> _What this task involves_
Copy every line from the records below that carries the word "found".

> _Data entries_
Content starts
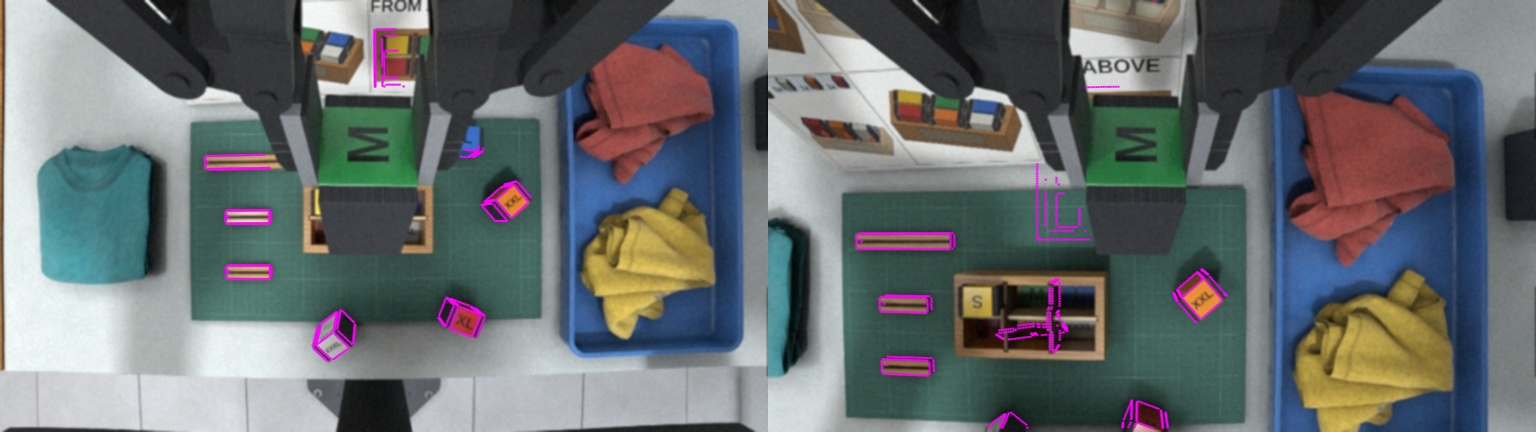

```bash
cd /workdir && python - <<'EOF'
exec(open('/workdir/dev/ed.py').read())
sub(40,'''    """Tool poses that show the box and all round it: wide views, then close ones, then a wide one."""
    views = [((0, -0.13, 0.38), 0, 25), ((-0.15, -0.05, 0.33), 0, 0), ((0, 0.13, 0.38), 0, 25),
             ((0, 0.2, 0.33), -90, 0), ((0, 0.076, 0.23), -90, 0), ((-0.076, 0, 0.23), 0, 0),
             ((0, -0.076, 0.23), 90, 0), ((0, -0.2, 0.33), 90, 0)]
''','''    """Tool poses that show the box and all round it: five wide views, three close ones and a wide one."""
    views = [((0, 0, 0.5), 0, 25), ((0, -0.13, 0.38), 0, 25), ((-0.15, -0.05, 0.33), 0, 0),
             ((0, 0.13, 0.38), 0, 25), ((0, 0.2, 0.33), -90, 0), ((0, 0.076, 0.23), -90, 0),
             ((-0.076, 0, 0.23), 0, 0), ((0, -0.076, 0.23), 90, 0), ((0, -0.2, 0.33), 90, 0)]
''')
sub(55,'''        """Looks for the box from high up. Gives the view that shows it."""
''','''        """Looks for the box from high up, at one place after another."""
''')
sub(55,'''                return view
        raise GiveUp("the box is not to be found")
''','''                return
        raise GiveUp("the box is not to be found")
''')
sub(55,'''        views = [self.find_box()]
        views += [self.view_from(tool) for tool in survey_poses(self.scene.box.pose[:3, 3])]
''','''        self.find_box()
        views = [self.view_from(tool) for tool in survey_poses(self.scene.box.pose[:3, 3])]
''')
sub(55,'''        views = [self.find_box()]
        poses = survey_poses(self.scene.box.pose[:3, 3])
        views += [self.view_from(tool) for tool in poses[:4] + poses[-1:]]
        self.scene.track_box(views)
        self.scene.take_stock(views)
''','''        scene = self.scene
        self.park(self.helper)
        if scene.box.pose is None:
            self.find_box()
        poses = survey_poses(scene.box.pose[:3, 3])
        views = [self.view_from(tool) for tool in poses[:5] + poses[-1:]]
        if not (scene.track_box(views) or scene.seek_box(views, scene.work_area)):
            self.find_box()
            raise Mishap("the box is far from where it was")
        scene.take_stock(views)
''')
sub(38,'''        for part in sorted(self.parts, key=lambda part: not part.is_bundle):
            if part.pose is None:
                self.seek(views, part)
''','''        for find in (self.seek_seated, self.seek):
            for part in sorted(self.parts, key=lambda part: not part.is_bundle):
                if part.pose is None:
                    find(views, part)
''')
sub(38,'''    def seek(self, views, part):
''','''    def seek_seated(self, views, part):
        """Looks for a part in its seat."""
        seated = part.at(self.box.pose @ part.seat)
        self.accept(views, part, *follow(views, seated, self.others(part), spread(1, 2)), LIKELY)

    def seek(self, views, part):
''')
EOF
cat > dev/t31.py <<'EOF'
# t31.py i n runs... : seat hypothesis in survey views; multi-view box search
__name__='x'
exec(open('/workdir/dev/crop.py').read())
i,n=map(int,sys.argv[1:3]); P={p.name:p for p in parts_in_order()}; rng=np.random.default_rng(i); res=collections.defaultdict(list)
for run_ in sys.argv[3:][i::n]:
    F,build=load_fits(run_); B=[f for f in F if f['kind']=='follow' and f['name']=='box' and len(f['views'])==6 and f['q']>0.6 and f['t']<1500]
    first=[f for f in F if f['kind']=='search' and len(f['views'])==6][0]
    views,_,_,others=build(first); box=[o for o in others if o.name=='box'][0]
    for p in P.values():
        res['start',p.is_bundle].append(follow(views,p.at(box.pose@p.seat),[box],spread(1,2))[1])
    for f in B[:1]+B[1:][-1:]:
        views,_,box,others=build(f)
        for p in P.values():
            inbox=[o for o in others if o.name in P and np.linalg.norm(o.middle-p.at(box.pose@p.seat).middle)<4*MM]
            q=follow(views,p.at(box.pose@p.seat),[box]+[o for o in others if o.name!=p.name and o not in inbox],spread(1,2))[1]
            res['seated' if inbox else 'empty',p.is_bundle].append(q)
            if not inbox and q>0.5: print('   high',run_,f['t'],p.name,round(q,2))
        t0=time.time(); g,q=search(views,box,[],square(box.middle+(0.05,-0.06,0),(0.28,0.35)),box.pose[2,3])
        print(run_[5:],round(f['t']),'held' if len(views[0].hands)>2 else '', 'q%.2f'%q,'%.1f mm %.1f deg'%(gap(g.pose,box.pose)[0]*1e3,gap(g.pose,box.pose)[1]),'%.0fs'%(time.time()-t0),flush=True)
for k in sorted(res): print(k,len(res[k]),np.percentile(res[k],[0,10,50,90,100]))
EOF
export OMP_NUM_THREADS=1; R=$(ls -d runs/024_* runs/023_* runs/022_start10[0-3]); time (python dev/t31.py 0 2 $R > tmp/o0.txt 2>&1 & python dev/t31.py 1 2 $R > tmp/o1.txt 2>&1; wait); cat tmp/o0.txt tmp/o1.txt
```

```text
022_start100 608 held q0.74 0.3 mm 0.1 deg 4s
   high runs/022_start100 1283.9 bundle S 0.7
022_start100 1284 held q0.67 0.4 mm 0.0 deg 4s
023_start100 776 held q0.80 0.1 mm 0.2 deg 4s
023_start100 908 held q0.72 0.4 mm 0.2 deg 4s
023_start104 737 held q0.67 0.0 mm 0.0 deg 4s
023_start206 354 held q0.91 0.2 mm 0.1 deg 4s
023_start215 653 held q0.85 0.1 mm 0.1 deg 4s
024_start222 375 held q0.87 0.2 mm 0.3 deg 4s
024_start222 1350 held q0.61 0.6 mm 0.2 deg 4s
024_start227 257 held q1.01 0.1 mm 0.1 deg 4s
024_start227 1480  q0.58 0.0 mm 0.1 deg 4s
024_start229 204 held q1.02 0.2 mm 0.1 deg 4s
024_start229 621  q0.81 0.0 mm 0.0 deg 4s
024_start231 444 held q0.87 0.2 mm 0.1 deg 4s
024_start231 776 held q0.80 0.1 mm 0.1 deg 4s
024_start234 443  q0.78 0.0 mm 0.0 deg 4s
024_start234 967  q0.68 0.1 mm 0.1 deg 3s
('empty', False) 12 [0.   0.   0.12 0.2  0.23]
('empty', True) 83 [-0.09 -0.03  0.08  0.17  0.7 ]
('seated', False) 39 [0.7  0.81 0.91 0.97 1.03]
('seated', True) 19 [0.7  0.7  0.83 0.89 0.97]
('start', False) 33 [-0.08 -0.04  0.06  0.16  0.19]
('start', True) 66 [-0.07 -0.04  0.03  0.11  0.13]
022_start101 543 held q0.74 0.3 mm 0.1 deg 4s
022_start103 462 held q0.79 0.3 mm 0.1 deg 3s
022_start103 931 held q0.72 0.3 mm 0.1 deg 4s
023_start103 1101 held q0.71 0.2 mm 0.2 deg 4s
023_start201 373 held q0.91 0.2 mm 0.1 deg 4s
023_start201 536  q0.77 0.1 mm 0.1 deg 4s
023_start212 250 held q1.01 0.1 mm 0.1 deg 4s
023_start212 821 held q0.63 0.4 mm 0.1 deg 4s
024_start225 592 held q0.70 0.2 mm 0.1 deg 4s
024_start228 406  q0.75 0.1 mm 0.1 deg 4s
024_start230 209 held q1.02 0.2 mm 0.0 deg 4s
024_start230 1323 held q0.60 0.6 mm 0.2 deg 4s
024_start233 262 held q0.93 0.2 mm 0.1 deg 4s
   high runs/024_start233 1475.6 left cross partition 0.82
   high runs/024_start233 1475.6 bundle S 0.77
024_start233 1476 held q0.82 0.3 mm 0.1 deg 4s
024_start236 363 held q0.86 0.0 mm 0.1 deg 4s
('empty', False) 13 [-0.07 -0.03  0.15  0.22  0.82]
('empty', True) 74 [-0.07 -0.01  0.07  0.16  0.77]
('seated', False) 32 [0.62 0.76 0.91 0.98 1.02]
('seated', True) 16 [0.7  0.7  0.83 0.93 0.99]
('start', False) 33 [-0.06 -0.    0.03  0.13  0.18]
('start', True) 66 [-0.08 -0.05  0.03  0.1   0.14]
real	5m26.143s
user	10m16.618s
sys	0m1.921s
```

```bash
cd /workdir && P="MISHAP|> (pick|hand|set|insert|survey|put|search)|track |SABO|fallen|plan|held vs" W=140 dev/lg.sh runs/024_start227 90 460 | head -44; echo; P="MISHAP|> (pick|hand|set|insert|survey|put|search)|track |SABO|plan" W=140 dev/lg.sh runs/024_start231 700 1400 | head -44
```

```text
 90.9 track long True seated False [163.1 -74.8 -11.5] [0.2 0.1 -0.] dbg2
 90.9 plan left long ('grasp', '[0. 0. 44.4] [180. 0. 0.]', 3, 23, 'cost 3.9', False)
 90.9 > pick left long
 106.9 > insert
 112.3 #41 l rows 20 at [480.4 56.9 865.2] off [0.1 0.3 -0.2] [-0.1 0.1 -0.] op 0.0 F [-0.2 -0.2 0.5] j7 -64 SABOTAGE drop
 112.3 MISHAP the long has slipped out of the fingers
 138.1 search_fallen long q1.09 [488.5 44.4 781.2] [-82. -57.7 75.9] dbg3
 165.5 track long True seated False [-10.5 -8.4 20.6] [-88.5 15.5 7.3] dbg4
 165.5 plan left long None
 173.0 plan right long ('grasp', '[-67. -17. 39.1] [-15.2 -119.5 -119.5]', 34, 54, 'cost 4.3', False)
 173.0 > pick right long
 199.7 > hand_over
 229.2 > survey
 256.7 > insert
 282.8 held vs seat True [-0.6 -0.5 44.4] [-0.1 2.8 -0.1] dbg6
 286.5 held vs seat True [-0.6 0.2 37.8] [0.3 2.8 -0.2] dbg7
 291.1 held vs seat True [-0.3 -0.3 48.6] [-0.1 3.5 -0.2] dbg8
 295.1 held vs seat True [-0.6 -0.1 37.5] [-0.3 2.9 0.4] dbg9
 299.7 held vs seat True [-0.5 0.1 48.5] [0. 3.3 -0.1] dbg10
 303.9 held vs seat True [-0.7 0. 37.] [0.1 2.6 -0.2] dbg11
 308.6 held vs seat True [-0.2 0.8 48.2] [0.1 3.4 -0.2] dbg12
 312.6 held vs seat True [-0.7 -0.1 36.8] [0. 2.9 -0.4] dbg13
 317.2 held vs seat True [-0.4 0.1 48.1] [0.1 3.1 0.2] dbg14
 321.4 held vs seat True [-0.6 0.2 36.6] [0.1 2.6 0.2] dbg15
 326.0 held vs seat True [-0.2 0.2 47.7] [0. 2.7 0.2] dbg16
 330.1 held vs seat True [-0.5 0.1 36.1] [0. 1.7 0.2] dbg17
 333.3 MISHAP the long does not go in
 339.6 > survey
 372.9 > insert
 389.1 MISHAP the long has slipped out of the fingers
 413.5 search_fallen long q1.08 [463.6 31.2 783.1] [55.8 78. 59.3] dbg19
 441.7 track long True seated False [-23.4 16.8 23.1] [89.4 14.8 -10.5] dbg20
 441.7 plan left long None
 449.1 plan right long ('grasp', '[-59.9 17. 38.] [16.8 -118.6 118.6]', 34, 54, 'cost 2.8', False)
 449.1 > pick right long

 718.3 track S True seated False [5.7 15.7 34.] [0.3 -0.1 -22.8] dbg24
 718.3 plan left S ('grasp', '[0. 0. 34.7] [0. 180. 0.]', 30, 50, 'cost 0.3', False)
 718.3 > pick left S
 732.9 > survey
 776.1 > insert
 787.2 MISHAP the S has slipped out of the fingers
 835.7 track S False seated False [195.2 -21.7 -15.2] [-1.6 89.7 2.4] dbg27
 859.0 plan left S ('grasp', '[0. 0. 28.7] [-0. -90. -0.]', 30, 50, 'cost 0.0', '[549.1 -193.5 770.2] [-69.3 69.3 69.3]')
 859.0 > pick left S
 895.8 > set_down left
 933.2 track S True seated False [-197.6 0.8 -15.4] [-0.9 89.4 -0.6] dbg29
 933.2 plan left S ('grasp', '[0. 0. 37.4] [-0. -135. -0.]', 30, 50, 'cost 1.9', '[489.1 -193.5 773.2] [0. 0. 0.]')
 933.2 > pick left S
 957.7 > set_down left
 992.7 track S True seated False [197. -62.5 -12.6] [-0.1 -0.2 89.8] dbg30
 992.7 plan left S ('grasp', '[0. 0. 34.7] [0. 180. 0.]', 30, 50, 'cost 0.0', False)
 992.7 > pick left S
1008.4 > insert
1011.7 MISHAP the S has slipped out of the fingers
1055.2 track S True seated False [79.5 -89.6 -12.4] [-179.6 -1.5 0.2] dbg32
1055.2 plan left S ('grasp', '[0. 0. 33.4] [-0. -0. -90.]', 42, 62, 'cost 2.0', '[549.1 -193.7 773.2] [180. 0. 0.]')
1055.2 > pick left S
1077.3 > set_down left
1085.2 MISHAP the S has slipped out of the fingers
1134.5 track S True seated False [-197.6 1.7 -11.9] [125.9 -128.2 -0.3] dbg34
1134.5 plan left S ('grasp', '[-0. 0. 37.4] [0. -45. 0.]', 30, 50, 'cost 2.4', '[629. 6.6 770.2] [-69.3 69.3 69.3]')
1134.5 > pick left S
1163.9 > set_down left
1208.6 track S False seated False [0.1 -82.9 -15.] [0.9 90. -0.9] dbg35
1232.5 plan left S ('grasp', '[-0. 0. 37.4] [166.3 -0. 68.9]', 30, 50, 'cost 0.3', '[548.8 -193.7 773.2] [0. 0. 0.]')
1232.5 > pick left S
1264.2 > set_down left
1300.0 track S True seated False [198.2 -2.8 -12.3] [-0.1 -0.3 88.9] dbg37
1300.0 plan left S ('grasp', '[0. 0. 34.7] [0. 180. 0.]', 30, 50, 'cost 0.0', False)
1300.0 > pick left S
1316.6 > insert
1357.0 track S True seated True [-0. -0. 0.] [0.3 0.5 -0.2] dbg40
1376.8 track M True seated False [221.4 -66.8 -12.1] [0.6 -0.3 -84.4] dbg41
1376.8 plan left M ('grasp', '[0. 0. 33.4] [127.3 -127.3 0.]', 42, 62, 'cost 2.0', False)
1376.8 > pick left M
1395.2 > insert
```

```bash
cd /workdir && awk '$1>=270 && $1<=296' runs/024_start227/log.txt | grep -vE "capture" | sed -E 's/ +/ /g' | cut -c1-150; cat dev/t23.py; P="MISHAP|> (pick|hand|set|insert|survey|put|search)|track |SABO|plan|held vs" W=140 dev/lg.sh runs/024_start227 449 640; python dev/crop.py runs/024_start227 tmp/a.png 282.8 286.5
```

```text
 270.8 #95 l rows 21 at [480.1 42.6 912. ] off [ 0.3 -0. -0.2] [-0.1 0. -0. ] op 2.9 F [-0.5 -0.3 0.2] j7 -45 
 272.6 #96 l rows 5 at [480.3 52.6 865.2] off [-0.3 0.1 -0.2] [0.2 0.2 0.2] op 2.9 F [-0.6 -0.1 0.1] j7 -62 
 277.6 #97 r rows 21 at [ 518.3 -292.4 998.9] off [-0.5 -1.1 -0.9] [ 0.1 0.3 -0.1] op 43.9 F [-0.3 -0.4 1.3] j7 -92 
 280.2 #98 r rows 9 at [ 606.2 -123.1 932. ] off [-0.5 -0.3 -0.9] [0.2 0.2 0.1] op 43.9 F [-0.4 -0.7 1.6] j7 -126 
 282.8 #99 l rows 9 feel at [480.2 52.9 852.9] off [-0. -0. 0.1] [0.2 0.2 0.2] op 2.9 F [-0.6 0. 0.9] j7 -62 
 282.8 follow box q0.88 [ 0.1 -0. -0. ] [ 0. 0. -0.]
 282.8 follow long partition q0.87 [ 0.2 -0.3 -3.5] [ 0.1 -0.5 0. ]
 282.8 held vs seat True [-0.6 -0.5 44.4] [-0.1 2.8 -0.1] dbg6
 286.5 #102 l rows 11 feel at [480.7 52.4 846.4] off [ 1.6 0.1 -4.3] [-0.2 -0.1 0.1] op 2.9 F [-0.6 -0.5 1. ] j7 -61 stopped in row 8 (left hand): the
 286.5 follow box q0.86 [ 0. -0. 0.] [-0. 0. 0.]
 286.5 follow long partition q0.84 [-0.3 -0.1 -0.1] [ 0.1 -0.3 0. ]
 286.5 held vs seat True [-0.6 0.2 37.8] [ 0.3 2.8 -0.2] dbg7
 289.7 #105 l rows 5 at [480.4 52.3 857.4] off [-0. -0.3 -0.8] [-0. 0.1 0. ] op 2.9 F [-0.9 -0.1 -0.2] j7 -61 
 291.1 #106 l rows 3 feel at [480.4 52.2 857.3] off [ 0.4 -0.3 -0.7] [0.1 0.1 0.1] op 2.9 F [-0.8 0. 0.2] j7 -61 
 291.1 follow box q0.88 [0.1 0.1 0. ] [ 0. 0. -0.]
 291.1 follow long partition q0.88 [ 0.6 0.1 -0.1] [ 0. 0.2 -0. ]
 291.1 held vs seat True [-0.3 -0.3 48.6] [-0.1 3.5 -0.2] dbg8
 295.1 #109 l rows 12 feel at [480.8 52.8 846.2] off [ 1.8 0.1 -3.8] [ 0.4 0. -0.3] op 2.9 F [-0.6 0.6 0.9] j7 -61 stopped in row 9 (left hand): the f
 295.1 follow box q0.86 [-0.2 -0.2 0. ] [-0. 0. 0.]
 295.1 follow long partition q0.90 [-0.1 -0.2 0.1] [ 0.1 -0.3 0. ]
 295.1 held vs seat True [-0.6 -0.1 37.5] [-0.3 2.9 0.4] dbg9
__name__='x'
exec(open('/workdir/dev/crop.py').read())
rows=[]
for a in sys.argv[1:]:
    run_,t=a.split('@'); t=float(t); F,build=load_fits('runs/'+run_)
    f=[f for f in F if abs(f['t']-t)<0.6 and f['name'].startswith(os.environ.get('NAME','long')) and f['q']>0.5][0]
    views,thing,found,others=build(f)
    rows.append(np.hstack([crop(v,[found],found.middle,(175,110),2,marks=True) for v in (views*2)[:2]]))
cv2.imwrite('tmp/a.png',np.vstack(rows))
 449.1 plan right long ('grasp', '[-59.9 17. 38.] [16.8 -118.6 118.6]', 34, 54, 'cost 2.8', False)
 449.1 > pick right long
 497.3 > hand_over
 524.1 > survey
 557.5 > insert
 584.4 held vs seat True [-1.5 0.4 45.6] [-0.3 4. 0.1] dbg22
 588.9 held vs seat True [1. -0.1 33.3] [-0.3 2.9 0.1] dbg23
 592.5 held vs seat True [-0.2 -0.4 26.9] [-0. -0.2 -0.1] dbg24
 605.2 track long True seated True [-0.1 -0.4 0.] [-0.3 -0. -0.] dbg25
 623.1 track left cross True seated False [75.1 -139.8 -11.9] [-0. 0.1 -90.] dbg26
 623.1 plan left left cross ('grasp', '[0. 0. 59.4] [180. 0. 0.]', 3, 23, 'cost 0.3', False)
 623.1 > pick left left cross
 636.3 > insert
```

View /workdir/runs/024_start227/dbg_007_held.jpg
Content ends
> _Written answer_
        raise GiveUp("the box is not to be found")
        raise GiveUp("the box is not to be found")
    views,thing,found,others=build(f)
    rows.append(np.hstack([crop(v,[found],found.middle,(175,110),2,marks=True) for v in (views*2)[:2]]))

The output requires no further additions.